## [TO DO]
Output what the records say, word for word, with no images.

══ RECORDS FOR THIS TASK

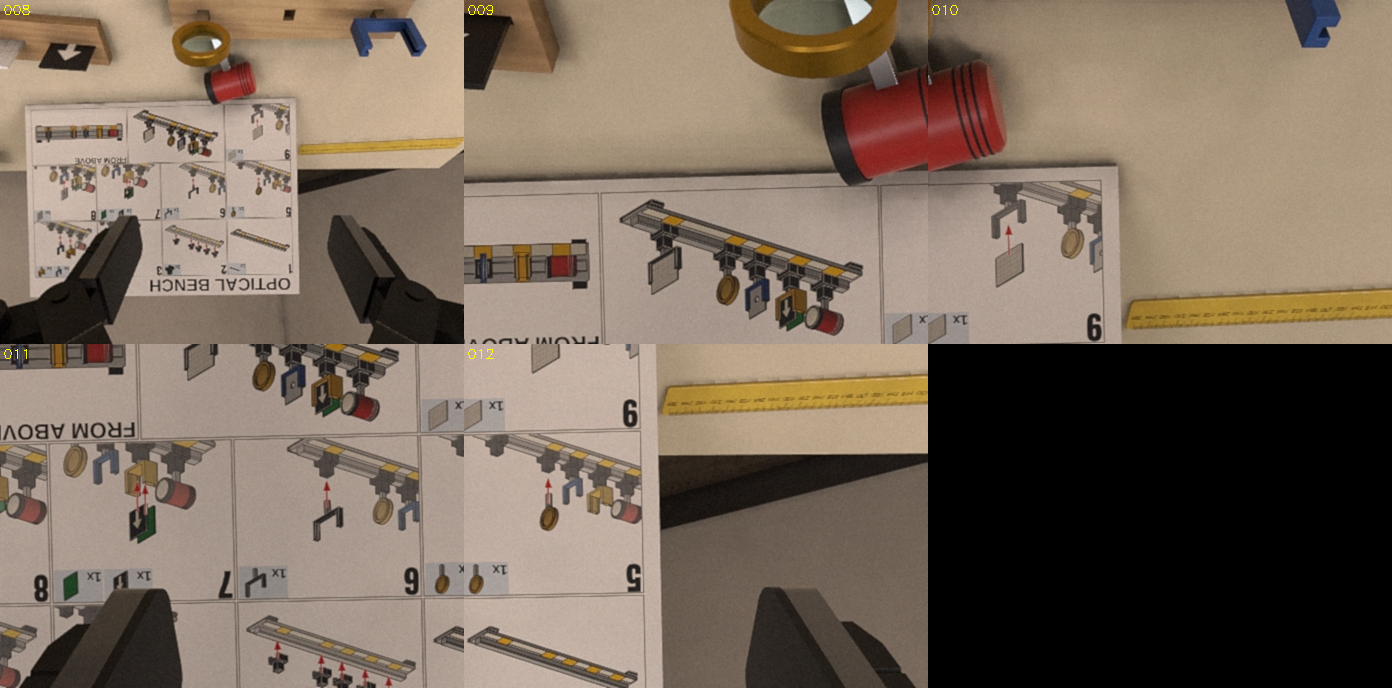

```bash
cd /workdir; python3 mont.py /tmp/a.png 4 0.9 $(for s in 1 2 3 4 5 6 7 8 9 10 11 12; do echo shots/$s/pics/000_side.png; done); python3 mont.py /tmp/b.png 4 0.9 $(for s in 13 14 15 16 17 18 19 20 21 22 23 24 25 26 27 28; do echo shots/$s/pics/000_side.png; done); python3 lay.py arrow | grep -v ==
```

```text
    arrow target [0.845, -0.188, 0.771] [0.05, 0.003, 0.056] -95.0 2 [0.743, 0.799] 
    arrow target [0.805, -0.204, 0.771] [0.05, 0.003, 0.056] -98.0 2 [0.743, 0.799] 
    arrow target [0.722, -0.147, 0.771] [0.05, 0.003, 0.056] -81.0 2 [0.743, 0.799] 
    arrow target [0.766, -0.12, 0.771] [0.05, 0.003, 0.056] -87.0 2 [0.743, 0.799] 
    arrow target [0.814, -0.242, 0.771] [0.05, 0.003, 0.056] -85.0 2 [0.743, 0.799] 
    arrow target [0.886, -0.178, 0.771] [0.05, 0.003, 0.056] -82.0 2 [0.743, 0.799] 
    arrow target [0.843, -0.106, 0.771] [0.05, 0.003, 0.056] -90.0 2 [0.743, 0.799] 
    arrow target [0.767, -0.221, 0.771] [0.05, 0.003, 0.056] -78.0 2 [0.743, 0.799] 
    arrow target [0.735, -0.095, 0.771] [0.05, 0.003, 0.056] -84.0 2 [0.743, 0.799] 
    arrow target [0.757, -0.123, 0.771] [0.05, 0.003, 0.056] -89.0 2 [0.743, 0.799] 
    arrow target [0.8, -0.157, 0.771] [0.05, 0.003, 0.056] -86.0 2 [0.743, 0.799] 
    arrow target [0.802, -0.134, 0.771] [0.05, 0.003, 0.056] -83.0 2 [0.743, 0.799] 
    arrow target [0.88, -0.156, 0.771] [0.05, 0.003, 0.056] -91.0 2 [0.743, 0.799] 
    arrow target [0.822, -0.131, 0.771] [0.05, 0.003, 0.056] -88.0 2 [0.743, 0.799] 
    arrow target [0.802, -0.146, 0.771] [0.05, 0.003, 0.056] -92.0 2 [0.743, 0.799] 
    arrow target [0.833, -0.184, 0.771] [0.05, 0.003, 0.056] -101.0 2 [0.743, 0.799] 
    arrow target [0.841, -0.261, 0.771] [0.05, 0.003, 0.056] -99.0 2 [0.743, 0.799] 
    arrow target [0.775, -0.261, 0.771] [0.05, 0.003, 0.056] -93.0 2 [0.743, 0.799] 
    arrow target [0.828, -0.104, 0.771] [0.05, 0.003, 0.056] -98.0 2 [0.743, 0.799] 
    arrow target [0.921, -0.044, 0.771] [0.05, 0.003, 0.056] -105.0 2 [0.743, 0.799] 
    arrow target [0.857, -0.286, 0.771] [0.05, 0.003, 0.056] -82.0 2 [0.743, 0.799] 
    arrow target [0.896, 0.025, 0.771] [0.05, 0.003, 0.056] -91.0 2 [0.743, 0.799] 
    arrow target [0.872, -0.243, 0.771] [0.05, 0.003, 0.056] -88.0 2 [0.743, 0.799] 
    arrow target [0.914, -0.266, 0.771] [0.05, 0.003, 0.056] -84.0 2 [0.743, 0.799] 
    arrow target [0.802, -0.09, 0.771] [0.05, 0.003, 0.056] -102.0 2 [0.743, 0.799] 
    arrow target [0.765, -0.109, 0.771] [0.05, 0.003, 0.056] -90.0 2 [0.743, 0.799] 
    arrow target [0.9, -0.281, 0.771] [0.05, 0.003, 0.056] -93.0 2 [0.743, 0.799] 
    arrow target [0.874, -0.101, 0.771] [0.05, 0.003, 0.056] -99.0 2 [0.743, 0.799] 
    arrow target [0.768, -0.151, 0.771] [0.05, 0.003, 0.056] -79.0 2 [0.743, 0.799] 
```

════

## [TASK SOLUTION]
```bash
cd /workdir; python3 mont.py /tmp/a.png 4 0.9 $(for s in 1 2 3 4 5 6 7 8 9 10 11 12; do echo shots/$s/pics/000_side.png; done); python3 mont.py /tmp/b.png 4 0.9 $(for s in 13 14 15 16 17 18 19 20 21 22 23 24 25 26 27 28; do echo shots/$s/pics/000_side.png; done); python3 lay.py arrow | grep -v ==
```

```text
    arrow target [0.845, -0.188, 0.771] [0.05, 0.003, 0.056] -95.0 2 [0.743, 0.799] 
    arrow target [0.805, -0.204, 0.771] [0.05, 0.003, 0.056] -98.0 2 [0.743, 0.799] 
    arrow target [0.722, -0.147, 0.771] [0.05, 0.003, 0.056] -81.0 2 [0.743, 0.799] 
    arrow target [0.766, -0.12, 0.771] [0.05, 0.003, 0.056] -87.0 2 [0.743, 0.799] 
    arrow target [0.814, -0.242, 0.771] [0.05, 0.003, 0.056] -85.0 2 [0.743, 0.799] 
    arrow target [0.886, -0.178, 0.771] [0.05, 0.003, 0.056] -82.0 2 [0.743, 0.799] 
    arrow target [0.843, -0.106, 0.771] [0.05, 0.003, 0.056] -90.0 2 [0.743, 0.799] 
    arrow target [0.767, -0.221, 0.771] [0.05, 0.003, 0.056] -78.0 2 [0.743, 0.799] 
    arrow target [0.735, -0.095, 0.771] [0.05, 0.003, 0.056] -84.0 2 [0.743, 0.799] 
    arrow target [0.757, -0.123, 0.771] [0.05, 0.003, 0.056] -89.0 2 [0.743, 0.799] 
    arrow target [0.8, -0.157, 0.771] [0.05, 0.003, 0.056] -86.0 2 [0.743, 0.799] 
    arrow target [0.802, -0.134, 0.771] [0.05, 0.003, 0.056] -83.0 2 [0.743, 0.799] 
    arrow target [0.88, -0.156, 0.771] [0.05, 0.003, 0.056] -91.0 2 [0.743, 0.799] 
    arrow target [0.822, -0.131, 0.771] [0.05, 0.003, 0.056] -88.0 2 [0.743, 0.799] 
    arrow target [0.802, -0.146, 0.771] [0.05, 0.003, 0.056] -92.0 2 [0.743, 0.799] 
    arrow target [0.833, -0.184, 0.771] [0.05, 0.003, 0.056] -101.0 2 [0.743, 0.799] 
    arrow target [0.841, -0.261, 0.771] [0.05, 0.003, 0.056] -99.0 2 [0.743, 0.799] 
    arrow target [0.775, -0.261, 0.771] [0.05, 0.003, 0.056] -93.0 2 [0.743, 0.799] 
    arrow target [0.828, -0.104, 0.771] [0.05, 0.003, 0.056] -98.0 2 [0.743, 0.799] 
    arrow target [0.921, -0.044, 0.771] [0.05, 0.003, 0.056] -105.0 2 [0.743, 0.799] 
    arrow target [0.857, -0.286, 0.771] [0.05, 0.003, 0.056] -82.0 2 [0.743, 0.799] 
    arrow target [0.896, 0.025, 0.771] [0.05, 0.003, 0.056] -91.0 2 [0.743, 0.799] 
    arrow target [0.872, -0.243, 0.771] [0.05, 0.003, 0.056] -88.0 2 [0.743, 0.799] 
    arrow target [0.914, -0.266, 0.771] [0.05, 0.003, 0.056] -84.0 2 [0.743, 0.799] 
    arrow target [0.802, -0.09, 0.771] [0.05, 0.003, 0.056] -102.0 2 [0.743, 0.799] 
    arrow target [0.765, -0.109, 0.771] [0.05, 0.003, 0.056] -90.0 2 [0.743, 0.799] 
    arrow target [0.9, -0.281, 0.771] [0.05, 0.003, 0.056] -93.0 2 [0.743, 0.799] 
    arrow target [0.874, -0.101, 0.771] [0.05, 0.003, 0.056] -99.0 2 [0.743, 0.799] 
    arrow target [0.768, -0.151, 0.771] [0.05, 0.003, 0.056] -79.0 2 [0.743, 0.799] 
```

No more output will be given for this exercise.